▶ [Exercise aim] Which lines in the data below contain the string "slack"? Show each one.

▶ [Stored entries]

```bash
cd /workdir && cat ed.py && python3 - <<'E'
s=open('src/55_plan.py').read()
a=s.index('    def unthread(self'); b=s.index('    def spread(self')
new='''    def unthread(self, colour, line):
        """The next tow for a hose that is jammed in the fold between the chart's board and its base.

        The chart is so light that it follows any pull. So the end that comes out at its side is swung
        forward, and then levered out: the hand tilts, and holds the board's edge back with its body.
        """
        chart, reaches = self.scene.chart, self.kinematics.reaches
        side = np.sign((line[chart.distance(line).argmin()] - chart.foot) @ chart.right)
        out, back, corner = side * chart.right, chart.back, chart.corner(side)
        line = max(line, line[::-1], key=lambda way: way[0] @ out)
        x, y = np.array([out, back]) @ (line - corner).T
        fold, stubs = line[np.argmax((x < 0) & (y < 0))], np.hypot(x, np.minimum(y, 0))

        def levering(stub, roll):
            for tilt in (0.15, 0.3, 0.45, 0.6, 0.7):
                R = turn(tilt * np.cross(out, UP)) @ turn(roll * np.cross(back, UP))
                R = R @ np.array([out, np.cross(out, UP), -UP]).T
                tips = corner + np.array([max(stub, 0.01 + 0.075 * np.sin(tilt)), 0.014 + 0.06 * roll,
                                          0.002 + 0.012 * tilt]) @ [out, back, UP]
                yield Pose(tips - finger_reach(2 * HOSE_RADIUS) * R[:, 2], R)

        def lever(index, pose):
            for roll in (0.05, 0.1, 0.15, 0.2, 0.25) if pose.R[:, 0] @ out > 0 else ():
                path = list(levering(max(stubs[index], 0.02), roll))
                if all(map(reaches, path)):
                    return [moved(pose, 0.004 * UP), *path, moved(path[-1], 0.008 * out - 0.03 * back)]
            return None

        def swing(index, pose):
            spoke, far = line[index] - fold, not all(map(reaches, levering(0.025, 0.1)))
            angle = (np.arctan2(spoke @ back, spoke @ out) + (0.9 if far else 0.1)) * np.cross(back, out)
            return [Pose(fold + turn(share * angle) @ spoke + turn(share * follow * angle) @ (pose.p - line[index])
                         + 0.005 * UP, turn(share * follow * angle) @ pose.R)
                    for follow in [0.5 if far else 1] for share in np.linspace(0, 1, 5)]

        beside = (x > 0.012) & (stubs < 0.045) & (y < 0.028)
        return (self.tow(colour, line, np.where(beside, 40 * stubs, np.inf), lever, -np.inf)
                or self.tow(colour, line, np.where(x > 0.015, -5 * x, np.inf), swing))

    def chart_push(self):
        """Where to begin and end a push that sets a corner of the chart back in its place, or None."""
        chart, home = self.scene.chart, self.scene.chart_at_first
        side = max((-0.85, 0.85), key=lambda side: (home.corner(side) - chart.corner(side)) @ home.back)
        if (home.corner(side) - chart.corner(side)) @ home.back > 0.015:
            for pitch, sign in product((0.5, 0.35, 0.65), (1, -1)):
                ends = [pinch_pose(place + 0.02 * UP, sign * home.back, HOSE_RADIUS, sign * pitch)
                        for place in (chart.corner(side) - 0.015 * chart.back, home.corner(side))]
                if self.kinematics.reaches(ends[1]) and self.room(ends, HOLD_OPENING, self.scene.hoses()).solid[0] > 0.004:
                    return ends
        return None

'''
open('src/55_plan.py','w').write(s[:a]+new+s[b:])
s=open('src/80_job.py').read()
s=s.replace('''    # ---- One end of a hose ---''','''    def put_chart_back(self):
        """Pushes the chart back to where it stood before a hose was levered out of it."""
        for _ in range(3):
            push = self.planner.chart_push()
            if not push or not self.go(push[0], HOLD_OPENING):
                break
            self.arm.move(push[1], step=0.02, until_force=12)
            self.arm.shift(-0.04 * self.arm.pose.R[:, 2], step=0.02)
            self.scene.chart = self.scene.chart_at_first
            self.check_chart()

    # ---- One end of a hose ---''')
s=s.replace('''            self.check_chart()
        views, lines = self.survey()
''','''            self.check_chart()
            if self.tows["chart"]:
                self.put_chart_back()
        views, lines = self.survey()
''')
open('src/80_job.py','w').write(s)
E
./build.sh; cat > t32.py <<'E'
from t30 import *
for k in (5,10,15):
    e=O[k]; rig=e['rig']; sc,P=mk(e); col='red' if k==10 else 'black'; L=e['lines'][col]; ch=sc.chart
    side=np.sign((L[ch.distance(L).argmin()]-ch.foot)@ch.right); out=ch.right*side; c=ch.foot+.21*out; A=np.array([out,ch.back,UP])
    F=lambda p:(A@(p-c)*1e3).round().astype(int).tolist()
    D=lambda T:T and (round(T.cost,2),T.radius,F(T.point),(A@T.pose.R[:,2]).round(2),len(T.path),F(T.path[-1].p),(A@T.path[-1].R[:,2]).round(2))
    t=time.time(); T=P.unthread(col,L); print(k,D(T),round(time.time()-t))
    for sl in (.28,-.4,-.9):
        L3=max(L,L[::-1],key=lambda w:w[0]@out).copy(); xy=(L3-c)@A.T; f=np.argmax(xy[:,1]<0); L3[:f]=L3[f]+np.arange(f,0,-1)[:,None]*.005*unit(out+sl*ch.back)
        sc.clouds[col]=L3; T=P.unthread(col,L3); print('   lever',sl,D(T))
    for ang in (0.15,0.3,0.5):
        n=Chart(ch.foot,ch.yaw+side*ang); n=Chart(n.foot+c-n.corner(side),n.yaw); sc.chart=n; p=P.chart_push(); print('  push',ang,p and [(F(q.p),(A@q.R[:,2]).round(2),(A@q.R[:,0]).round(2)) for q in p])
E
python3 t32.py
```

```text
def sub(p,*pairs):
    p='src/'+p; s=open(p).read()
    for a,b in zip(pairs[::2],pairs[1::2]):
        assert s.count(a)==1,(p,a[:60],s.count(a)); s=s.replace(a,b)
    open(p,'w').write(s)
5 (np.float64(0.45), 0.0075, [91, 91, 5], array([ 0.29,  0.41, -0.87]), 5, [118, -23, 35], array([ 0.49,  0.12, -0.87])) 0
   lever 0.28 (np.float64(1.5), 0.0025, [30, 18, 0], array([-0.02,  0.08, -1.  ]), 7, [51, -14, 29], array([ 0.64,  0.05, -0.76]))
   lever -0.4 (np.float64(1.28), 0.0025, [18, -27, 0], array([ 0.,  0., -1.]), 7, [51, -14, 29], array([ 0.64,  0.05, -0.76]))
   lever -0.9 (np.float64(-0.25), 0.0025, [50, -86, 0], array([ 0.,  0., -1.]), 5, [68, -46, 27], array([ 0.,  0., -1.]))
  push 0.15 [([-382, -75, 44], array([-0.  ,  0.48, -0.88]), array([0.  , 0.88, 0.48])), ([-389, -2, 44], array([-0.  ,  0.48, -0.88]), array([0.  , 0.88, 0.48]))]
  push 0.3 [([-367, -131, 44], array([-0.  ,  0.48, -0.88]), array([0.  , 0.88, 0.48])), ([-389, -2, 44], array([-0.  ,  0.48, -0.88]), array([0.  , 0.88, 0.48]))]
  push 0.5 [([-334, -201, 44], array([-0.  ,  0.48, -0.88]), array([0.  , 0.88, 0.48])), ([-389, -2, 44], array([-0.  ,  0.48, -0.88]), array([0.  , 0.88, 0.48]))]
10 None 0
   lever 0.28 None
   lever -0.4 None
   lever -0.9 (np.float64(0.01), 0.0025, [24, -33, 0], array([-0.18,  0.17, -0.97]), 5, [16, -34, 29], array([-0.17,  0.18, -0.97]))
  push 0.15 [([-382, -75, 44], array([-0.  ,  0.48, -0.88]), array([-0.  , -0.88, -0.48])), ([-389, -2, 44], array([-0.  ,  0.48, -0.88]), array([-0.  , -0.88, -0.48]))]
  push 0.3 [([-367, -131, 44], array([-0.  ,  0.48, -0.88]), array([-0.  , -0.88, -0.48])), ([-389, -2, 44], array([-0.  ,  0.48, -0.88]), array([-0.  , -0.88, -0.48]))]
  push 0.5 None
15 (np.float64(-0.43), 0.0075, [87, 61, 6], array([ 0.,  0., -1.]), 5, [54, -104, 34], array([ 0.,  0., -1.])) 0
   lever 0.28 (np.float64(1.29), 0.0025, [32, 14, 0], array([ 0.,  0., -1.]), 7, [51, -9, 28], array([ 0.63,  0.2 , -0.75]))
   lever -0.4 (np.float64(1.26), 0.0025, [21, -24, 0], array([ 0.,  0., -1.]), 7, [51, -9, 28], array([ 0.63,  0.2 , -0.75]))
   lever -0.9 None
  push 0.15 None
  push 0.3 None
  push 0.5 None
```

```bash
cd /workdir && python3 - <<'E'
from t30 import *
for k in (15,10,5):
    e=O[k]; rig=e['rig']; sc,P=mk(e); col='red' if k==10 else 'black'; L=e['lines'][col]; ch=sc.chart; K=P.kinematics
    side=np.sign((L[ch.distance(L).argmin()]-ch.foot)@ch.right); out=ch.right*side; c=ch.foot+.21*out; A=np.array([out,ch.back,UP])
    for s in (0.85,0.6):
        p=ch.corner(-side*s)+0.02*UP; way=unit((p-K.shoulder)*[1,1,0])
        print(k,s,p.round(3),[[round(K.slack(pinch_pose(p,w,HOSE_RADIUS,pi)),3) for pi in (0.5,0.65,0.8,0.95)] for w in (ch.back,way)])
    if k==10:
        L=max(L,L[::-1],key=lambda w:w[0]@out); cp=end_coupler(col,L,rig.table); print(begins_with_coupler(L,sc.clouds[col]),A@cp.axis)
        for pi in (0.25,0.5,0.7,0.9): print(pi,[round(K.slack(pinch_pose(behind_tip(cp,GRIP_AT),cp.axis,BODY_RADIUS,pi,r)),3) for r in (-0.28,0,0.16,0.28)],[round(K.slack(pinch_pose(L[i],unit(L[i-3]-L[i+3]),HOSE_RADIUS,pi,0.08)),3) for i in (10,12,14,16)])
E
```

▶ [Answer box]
        print(k,s,p.round(3),[[round(K.slack(pinch_pose(p,w,HOSE_RADIUS,pi)),3) for pi in (0.5,0.65,0.8,0.95)] for w in (ch.back,way)])
        for pi in (0.25,0.5,0.7,0.9): print(pi,[round(K.slack(pinch_pose(behind_tip(cp,GRIP_AT),cp.axis,BODY_RADIUS,pi,r)),3) for r in (-0.28,0,0.16,0.28)],[round(K.slack(pinch_pose(L[i],unit(L[i-3]-L[i+3]),HOSE_RADIUS,pi,0.08)),3) for i in (10,12,14,16)])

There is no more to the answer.